I should have known better. So far in my life I moved 16 times and as a result and over the years me and my husband reduced the stuff we had to drag up and down from one flat to the next to the bare essential. I like to think my taste is minimalist. I have fond memories of 'moving house' in Berlin back in 1992, using the tube to transport all my possessions in one go: a mattress and two plastic bags.

What wine might people be surprised to find in your racks?

A bottle of egg-flavoured Marsala. I can't bring myself to open it, but neither can I throw it away, because it is this style that literally killed the true Marsala. It is an unwanted artefact.

I also mourn the demise of Vernaccia di Oristano, although here there are flickers of hope.
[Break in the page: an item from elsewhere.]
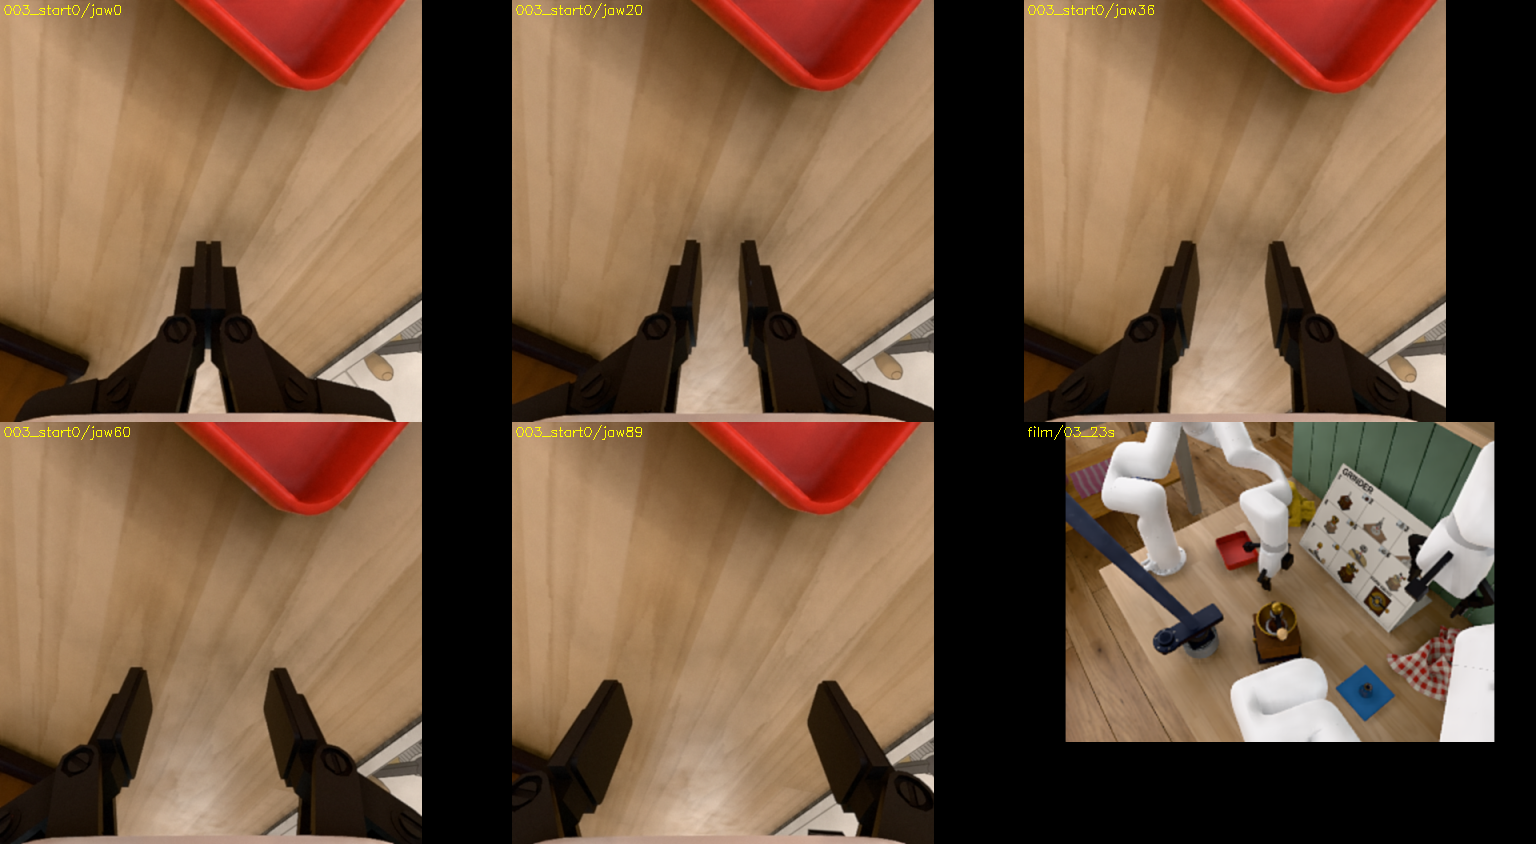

What’s the best wine you’ve ever received as a gift?

Biondi Santi 1997 Brunello di Montalcino Riserva.

How have your drinking tastes changed over time?

My taste has not so much changed as widened. I love the unknown and especially search for wines from a younger generation, who have a hard time to be heard in Italy. If Italy doesn't begin to support this generation soon, it runs the risk of becoming irrelevant.

You’re organizing a dinner party. Which three people from the wine world, dead or alive, do you invite?

For a raucous evening full of wine, gossip and laughter two dear colleagues. A third would be misplaced in this vinous menage-a-trois.

What wines are you embarrassed not to have drunk yet?

As a Dutchman I am embarrassed to say I have never drunk Dutch wine.

What do you plan to drink next?

GB Burlotto's Dolcetto.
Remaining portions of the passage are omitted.